Selamat sore,

Kepada kota yang tak pernah mati yang ada di ujung laut ini. Dengan suara bertalu-talu memecah keheningan. Lalu pada kata yang hampir bias, kita perlahan mencari kedamaian di ujung kota lainnya. Sehingga pada pagi berikutnya kita tak menghilang dan hancur menjadi pribadi yang memuakkan. 

Lalu waktu terus berputar. Tahun berganti. Mimpi-mimpi yang teracuhkan. Semuanya mengikuti pada tiap baris langkah jejak yang ditinggalkan. Hidup adalah pilihan setiap langkah dan setiap detiknya. Pilihan apa yang diambil pada tahun ini pun aku tak tahu. Hanya menjaga kewarasan ditengah gelap gulitanya dunia adalah satu-satunya harapan yang bersisa. Pada hari yang kian temaram ini.

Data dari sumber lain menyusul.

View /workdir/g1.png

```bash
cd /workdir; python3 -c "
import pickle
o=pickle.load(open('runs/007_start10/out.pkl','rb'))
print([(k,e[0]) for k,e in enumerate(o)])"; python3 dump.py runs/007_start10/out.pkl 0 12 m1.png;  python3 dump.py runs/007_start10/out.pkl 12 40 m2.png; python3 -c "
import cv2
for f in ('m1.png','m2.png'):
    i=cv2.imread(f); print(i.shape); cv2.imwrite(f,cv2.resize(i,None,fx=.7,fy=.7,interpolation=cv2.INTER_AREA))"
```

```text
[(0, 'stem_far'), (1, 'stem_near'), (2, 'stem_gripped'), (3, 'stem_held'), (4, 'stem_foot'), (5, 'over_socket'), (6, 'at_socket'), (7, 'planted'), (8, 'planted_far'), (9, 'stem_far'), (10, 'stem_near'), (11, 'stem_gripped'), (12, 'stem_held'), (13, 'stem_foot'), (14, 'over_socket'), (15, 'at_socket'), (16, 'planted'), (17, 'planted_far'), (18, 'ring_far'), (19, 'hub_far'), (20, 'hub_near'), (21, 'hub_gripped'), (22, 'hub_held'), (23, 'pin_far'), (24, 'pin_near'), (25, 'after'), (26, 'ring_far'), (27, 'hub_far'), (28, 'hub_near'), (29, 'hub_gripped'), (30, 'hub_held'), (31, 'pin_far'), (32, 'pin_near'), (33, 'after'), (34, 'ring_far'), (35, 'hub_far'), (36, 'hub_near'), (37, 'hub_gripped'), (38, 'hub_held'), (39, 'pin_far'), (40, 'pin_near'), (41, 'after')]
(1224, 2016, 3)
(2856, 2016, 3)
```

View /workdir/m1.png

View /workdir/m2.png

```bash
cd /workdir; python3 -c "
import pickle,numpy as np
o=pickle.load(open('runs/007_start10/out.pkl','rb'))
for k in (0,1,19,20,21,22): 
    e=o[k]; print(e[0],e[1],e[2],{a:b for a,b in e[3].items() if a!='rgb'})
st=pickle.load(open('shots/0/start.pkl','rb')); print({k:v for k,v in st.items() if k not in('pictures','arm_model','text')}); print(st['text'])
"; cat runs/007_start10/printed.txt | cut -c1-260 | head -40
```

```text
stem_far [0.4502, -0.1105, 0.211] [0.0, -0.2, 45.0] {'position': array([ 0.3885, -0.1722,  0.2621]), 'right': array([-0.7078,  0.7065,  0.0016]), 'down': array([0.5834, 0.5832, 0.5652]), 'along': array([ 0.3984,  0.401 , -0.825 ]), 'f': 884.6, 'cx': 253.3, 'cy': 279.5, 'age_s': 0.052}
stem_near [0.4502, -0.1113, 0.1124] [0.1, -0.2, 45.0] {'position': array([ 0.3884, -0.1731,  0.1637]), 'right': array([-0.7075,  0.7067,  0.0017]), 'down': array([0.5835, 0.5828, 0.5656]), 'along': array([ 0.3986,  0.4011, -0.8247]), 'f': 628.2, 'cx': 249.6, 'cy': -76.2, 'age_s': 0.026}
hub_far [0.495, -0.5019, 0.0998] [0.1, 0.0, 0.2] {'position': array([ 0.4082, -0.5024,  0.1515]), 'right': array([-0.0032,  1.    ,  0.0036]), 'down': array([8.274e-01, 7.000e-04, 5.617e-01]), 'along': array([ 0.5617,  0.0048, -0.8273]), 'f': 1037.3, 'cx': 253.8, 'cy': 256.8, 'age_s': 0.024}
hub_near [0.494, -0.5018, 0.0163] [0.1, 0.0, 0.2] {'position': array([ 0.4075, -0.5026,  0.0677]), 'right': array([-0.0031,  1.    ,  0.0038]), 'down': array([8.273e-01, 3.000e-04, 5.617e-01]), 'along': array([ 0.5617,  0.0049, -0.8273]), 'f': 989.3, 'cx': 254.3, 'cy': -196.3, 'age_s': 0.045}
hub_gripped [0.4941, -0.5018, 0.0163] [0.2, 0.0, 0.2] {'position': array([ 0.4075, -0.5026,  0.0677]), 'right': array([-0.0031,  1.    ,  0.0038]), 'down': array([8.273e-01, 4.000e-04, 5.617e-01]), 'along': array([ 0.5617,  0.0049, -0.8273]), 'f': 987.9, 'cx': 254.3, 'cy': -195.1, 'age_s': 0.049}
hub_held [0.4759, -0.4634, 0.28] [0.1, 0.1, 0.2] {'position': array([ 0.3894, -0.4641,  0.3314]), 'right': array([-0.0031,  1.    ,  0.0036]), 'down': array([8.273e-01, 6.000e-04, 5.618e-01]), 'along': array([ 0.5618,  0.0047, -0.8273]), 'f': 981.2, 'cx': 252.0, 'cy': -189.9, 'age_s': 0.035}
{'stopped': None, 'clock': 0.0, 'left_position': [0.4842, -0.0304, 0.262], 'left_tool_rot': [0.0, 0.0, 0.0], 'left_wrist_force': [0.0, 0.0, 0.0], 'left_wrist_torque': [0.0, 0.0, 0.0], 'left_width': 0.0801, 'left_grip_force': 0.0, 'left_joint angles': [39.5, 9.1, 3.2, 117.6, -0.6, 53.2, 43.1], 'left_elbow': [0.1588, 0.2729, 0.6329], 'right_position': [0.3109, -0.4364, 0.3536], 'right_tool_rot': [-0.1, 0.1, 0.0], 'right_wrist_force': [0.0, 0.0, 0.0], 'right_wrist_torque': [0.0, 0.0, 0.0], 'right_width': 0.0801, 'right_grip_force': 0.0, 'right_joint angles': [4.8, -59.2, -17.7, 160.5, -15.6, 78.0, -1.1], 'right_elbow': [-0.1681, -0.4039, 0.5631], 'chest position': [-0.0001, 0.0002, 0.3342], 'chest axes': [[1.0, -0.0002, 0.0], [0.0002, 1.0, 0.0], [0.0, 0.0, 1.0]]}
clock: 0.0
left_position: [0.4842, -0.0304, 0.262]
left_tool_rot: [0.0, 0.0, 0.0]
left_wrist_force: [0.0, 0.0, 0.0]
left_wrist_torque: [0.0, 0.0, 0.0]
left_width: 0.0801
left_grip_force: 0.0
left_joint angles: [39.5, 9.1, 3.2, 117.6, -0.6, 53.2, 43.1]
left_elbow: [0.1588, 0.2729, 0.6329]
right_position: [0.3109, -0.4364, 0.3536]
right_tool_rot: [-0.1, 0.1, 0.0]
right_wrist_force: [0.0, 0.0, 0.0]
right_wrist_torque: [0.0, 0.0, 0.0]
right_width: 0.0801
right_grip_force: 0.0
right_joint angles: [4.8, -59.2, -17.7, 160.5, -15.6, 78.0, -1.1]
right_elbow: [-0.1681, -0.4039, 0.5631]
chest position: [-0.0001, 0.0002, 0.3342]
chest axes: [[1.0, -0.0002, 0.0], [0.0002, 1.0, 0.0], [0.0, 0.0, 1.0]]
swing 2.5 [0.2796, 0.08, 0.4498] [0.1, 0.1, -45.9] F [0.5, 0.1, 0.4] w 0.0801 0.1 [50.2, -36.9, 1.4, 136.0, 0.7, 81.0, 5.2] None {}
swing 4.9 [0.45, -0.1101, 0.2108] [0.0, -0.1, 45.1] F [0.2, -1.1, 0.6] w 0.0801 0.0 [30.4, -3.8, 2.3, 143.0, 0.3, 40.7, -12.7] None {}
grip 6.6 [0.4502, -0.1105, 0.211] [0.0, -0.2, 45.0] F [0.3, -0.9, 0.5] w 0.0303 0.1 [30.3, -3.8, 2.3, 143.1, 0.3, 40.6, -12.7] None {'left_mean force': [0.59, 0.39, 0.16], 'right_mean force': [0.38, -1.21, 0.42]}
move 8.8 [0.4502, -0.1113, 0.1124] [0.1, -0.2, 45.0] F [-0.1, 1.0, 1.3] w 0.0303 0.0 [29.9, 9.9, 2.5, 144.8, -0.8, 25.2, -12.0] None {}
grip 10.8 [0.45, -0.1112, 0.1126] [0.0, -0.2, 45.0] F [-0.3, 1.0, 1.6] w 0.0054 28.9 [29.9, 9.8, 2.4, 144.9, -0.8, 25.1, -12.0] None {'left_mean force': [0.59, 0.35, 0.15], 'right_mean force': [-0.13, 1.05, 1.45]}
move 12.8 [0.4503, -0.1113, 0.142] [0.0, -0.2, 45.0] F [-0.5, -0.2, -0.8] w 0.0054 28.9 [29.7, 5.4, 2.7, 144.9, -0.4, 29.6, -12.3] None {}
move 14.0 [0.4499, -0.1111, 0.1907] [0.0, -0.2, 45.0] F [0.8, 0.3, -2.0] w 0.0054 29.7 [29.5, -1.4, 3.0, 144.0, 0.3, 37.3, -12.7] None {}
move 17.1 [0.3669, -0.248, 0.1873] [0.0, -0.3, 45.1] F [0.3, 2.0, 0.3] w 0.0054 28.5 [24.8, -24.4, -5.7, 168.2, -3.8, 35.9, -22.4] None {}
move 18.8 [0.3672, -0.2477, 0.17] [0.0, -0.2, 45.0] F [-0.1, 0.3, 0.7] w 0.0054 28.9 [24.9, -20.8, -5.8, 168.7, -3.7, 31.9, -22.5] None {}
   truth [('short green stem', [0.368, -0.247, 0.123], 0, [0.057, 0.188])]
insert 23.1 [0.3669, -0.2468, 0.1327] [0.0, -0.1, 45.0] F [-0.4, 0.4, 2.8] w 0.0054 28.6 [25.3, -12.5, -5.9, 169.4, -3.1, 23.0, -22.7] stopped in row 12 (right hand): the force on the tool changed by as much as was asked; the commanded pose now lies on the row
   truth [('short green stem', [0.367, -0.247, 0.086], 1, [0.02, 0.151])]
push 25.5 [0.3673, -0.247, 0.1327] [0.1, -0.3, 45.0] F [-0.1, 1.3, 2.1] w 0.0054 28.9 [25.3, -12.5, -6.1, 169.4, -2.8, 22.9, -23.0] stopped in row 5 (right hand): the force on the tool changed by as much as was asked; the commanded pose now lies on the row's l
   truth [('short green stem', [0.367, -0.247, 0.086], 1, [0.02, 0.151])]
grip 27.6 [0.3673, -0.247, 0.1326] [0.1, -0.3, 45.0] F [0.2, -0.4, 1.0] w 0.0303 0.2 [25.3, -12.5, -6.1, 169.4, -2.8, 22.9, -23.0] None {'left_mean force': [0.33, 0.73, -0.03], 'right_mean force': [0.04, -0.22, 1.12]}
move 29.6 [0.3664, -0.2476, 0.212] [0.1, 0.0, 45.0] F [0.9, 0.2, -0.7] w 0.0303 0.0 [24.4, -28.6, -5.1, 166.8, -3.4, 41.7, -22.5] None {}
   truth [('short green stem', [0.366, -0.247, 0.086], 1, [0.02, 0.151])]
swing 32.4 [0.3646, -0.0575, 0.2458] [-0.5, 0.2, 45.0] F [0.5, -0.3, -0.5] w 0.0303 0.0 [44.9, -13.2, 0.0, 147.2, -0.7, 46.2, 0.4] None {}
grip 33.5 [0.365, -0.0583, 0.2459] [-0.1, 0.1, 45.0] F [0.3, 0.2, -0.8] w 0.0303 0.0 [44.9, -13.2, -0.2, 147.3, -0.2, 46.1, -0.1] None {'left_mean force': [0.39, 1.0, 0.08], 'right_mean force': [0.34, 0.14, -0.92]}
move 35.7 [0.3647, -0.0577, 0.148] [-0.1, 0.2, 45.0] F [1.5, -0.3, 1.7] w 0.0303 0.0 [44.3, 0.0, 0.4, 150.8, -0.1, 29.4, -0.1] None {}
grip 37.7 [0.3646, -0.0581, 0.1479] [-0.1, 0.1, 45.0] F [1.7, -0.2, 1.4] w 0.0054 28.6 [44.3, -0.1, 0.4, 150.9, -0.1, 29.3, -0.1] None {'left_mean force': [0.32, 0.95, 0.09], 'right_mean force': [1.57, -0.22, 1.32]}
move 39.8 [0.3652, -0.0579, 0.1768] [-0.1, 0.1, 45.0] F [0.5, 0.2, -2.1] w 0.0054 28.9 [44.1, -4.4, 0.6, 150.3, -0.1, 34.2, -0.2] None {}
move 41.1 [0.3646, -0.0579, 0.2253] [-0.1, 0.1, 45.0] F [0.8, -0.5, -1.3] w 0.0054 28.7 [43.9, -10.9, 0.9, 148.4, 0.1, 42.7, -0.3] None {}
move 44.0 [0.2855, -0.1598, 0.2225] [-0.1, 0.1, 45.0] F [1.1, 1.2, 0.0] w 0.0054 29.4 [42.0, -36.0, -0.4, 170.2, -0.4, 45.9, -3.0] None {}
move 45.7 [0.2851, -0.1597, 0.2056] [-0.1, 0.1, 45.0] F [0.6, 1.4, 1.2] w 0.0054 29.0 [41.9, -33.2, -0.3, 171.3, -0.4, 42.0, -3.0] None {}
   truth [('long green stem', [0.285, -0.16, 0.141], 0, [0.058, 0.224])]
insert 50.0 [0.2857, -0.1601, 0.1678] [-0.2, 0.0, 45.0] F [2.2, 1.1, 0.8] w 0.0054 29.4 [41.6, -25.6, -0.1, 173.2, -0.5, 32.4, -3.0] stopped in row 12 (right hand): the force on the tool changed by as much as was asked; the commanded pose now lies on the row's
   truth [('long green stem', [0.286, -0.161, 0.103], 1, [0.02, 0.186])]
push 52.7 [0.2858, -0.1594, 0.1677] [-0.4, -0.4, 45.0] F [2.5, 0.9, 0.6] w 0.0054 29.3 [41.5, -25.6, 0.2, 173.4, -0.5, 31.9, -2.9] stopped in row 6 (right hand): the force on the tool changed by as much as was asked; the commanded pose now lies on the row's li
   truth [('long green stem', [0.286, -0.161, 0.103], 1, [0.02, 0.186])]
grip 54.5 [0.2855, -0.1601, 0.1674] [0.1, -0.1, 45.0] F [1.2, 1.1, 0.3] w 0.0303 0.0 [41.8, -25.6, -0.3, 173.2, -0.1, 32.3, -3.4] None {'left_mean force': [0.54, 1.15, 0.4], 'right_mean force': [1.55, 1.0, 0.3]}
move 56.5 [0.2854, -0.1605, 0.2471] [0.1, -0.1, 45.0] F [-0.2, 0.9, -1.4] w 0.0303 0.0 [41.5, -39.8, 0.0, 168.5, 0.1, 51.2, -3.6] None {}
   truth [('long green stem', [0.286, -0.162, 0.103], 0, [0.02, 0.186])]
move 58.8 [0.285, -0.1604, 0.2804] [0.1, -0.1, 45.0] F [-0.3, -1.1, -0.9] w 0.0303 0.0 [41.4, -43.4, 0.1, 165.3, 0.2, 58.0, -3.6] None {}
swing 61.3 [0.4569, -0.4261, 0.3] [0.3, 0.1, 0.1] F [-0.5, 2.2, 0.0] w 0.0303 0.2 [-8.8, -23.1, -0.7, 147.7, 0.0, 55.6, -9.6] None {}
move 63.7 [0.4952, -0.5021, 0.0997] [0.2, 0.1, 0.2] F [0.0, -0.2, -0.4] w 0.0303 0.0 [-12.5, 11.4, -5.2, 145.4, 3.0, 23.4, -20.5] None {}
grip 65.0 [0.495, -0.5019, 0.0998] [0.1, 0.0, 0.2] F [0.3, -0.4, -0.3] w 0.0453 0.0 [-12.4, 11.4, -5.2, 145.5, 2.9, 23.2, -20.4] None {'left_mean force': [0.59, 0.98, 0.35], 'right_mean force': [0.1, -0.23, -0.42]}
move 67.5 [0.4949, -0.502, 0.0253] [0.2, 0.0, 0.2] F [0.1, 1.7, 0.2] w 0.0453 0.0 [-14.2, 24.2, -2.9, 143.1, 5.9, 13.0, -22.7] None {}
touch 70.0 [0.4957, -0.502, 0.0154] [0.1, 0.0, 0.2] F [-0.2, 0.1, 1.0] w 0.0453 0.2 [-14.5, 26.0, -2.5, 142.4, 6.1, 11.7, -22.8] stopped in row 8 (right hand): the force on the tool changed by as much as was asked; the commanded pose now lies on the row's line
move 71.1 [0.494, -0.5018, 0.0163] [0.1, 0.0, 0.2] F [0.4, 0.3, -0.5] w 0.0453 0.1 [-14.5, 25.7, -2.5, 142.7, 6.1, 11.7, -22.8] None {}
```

Selamat datang 2018! Itu yang ingin diucapkan pada kata yang tertambat diujung lidah. Pada guratan pena yang siap mencabik kertas dengan tulisan 'resolusi 2018' yang tak pernah bisa tertulis. Semakin tua, semakin realistis kita dibuatnya. Kontrasnya, makin banyak mimpi yang diacuhkan. Menjadi baik atau buruk tak masalah selama perut bisa terisi, bukankah begitu? Hening sejenak. Melihat kaki yang lalu lalang itu. Aku tak bisa.

Biar mimpi saja, tak apa. Setidaknya aku tak mau jadi seperti mereka.

Terima kasih pada sorot mata tajam itu. Pada uluran tangan yang ditepiskan. Atau pada kemunafikan yang ditawarkan. Ketika rasa percaya mahal, dan terima kasih adalah tabu. Cukup kalian saja. Terima kasih telah mengajarkan hal itu di tahun ini. Mengajarkan untuk tak menjadi kalian.

Sejenak menuju senja. Kurang dari 48 jam tahun akan berganti. Semoga ada secercah harapan mengenai mimpi yang mulai terlepas genggamnya.